Buch: Wellness von Nathan Hill

»Jedes Paar hat eine Geschichte, die es sich selbst erzählt«. Jedenfalls so lange, wie beide an sie glauben. In Nathan Hills »Wellness« gerät die Ehe von Elizabeth und Jack unter den Druck der Midlife-Crisis. Die Partner werden zerrieben zwischen ihren eigenen Ansprüchen, Fremdinteressen und Selbstoptimierungswahn. Isa Tschierschke findet, der Roman ist ein Meisterwerk im Stil der großen US-Gesellschaftsportraits von Philip Roth, T. C. Boyle und Tom Wolfe.


»Kommst du?«


Elizabeth und Jack wohnen einander direkt gegenüber. Die Gasse in Chicago, die ihre beiden Wohnungen trennt, ist so schmal, dass tagsüber das Sonnenlicht nicht den Boden erreicht. Eine Distanz, die man »mit einem beherzten Sprung« überwinden könnte. Aber monatelang beobachten die beiden Erstsemester vom Land einander nur. Wenn Jack, Kunststudent von einer Farm in Kansas, denkt, dass Elizabeth ausgegangen ist, sitzt sie in der dunklen Wohnung und betrachtet ihn beim Arbeiten. Sie sieht sein immer gleiches Armer-Künstler-Outfit und seine Tattoos und kommt zu dem Schluss: »Ich könnte damit leben.«

Wenn Elizabeth, etwas ziellos in vielen Fachrichtungen studierende Tochter aus reichem Haus, sich unbeobachtet fühlt, ist sie das nicht, denn hinter Jacks Fenster sitzt er im Dunkeln und verfolgt, wie sie sich einrichtet und offensichtlich Wert auf Stil legt. »Sie ist eine Frau, die Teppiche kauft.«. So weit, so süß.

Chicago
»Die Gasse ist dunkel und still und wetterlos. Sie ist scheinbar ohne jede Atmosphäre, eine in die Stadt gestickte Leerstelle mit dem einzigen Zweck, Dinge von anderen Dingen zu trennen – wie der Weltraum«

Dass Jack rund um die Uhr fokussiert arbeitet und sie ignoriert, wenn sie sich auf der Straße begegnen, führt Elizabeth zu der Annahme, dass er ein unabhängiger Freigeist sei, der sie nicht brauche. Eine Fehleinschätzung. Gleichzeitig entwickelt Jack seine eigene Fehleinschätzung von Elizabeth, die er Jahrzehnte später so formuliert: »Was mich zuerst zu Elizabeth hinzog, war wohl ihre Energie. […] Ihre ganze Ausstrahlung. […] Sie war einfach so ein kluger, interessanter, unbeschwerter, entspannter Mensch, für jeden Spaß zu haben, abenteuerlustig.«

Als er nach Monaten doch einmal spontan die Führung übernimmt und das Wort an sie richtet (»Kommst du?«), werden diese ersten Eindrücke im Rausch der zu entdeckenden Seelenverwandtschaft nicht mehr genauer angesehen. Bis das Paar 20 Jahre später von ihnen eingeholt wird. An dem Punkt, den man früher als Midlife-Crisis bezeichnete.

Zuviel verlangt

Jack und Elizabeth sind »im Tal der U-förmigen Kurve«. In den Vierzigern, wenn die Anforderungen des Alltagslebens an einem zerren und die Fülle an Aufgaben und Verantwortlichkeiten überwältigend scheint. Bei der U-Variante der Lebenskurve gehen Wissenschaftler davon aus, dass der westliche Mensch sich mit 20 noch stark und inspiriert fühlt und erst mit 60 ein erneutes Hoch winkt.

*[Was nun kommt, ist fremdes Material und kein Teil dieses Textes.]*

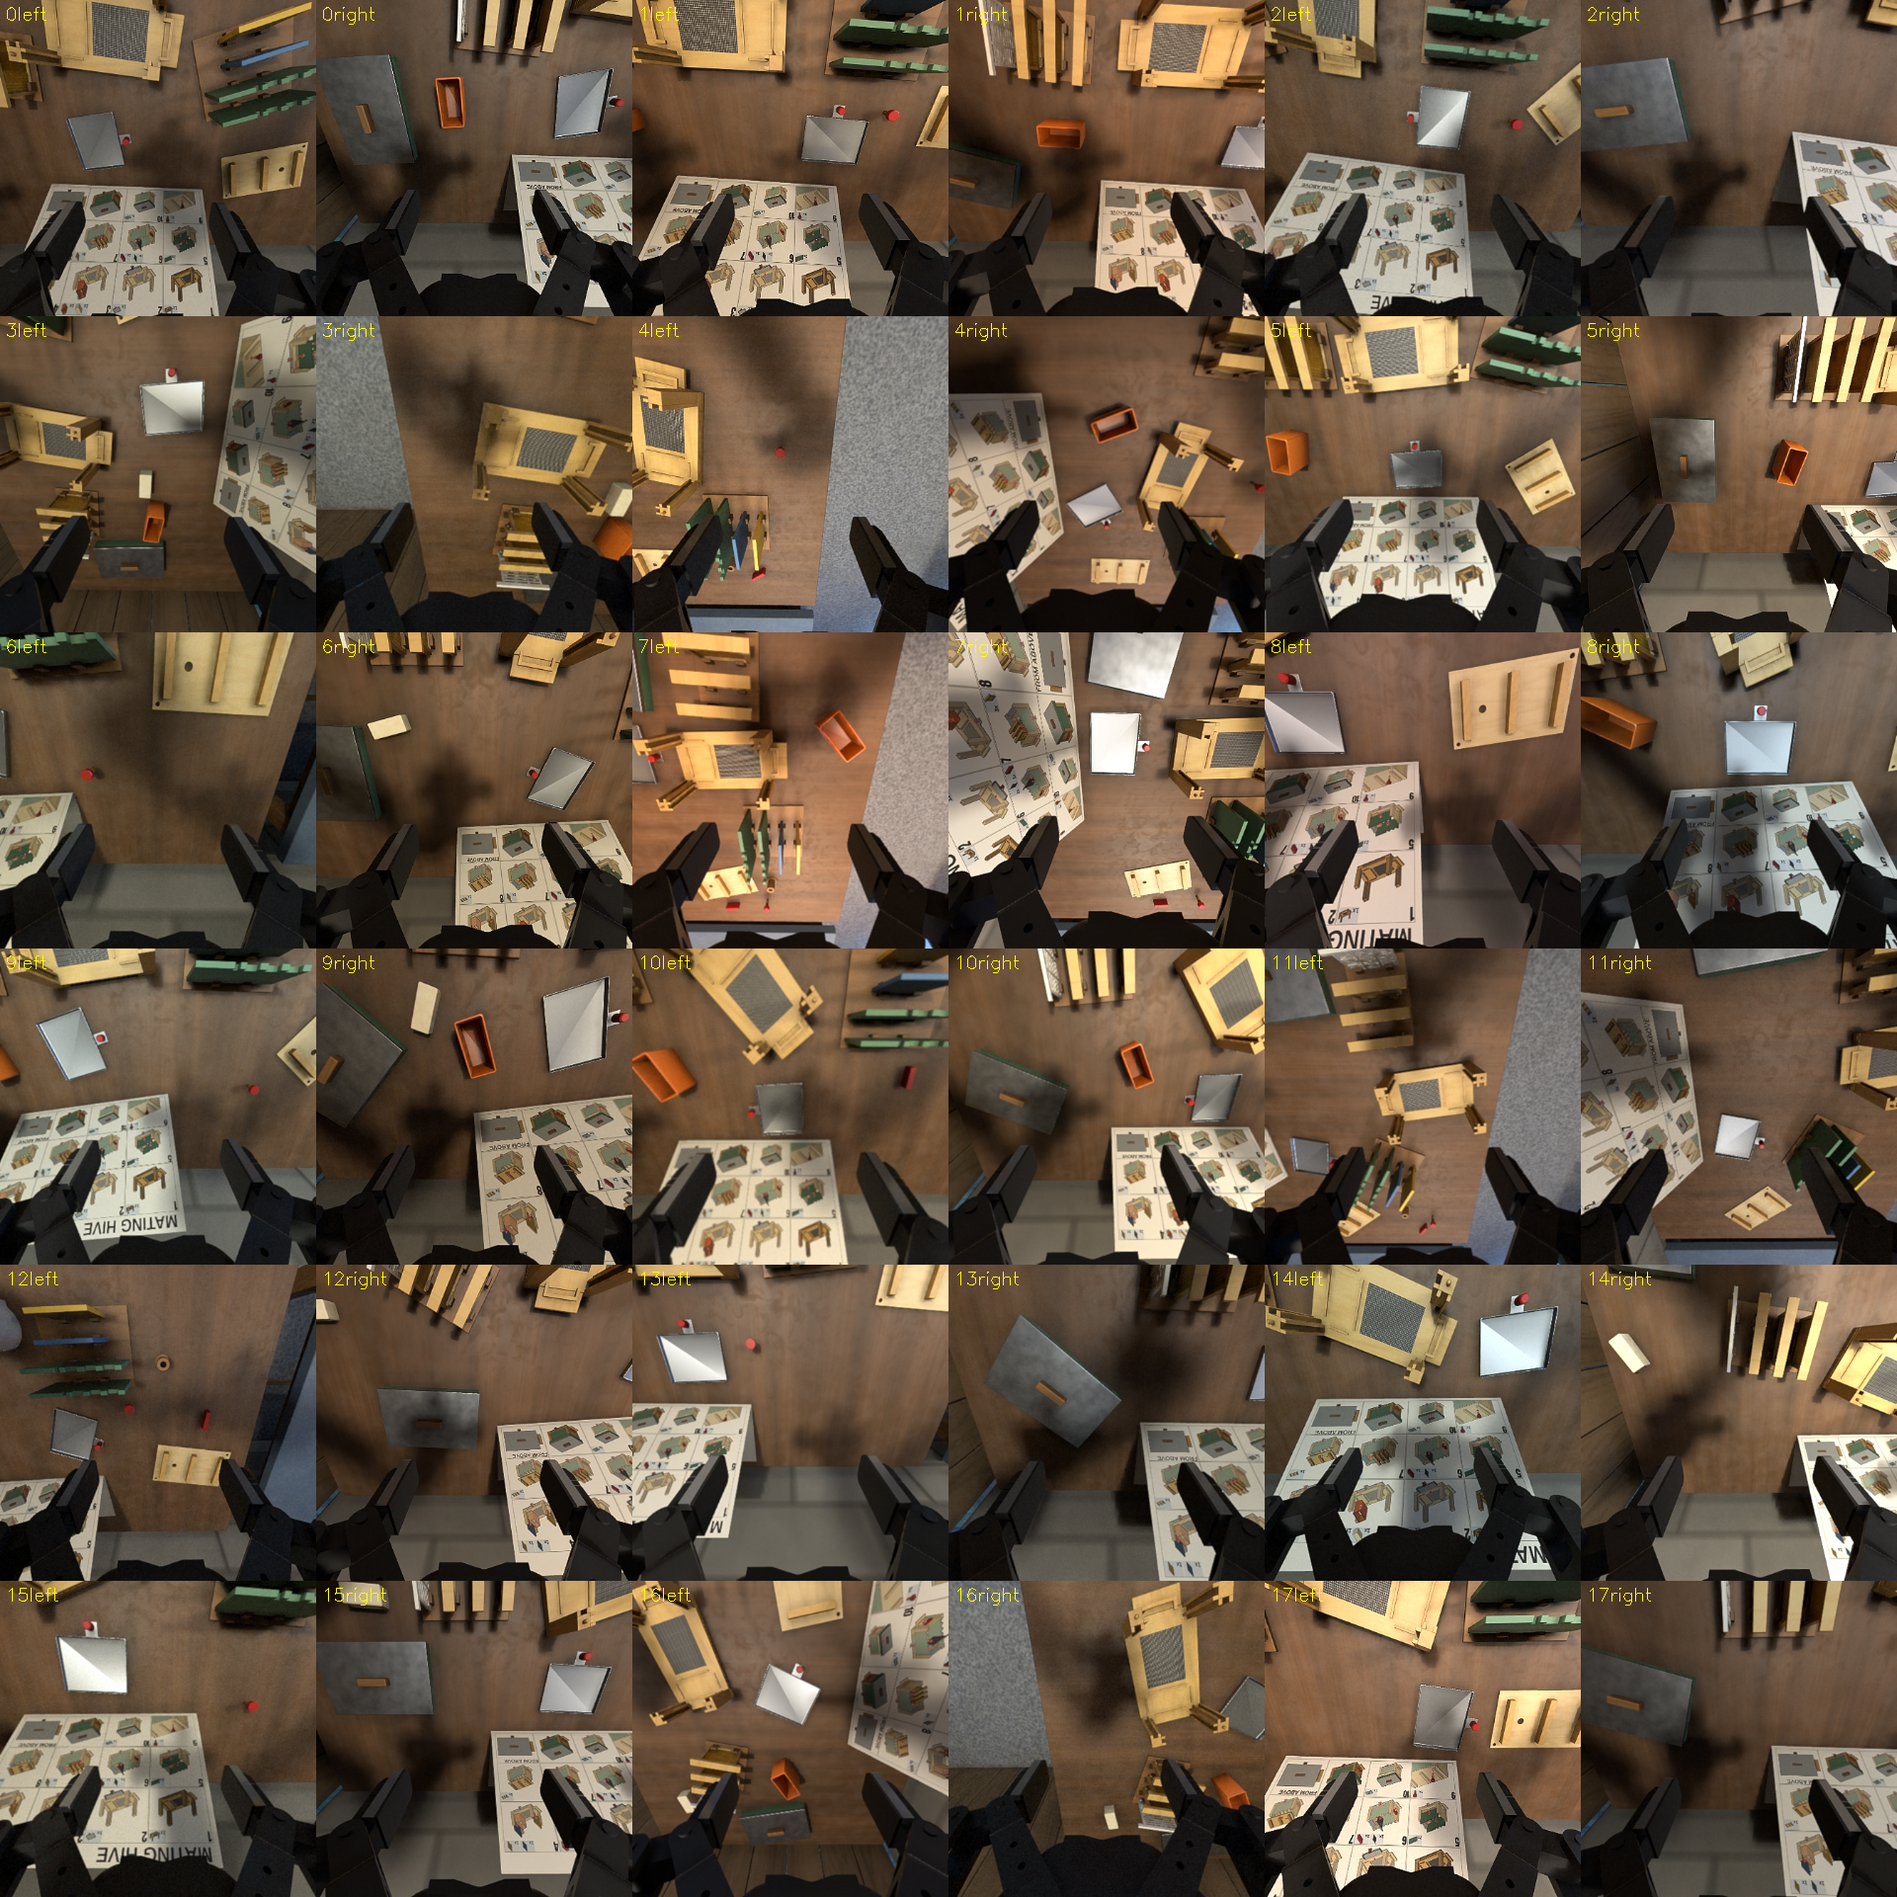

Als alle ihre Freunde anfangen, Kinder zu bekommen und in schickere Stadtteile zu ziehen, wird Sohn Toby geboren und verändert die Beziehung massiv. Zu dem Karrieredruck kommt nun die Sorge um Tobys Gedeihen und Erziehung und der gesellschaftliche Wettbewerb in Sachen Lifestyle, der zunehmend auf Social Media stattfindet.

Jack und Elizabeth lassen sich von einem befreundeten Makler überreden, ihre gesamten Rücklagen in ein Gentrifizierungsprojekt mit dem sprechenden Namen »The Shipworks« zu stecken. Ein Traumwohnungsprojekt, das sich wenig später als sinkendes Schiff herausstellt.

Placebo


Schon als Studentin arbeitet Elizabeth an einem verhaltenspsychologischen Institut, das die Wirkweise von Placebos erforscht. 
Als Werbeindustrie und Wirtschaftsunternehmen Interesse an den Forschungsergebnissen anmelden, wird aus dem kleinen Uni-Institut die Firma »Wellness« und Elizabeth die Geschäftsführerin. So hat sie trotz der Mutterschaft den größeren Anteil am gesellschaftlichen Aufstieg der kleinen Familie. Jack hingegen arbeitet als Lehrbeauftragter mit Zeitverträgen an der Uni und hat einen unterirdischen »Impact Score« im Internet.

Chicago
Der Yuppie-Traum der Neunziger: in Downtown das Geld verdienen für ein Loft am Lake Michigan.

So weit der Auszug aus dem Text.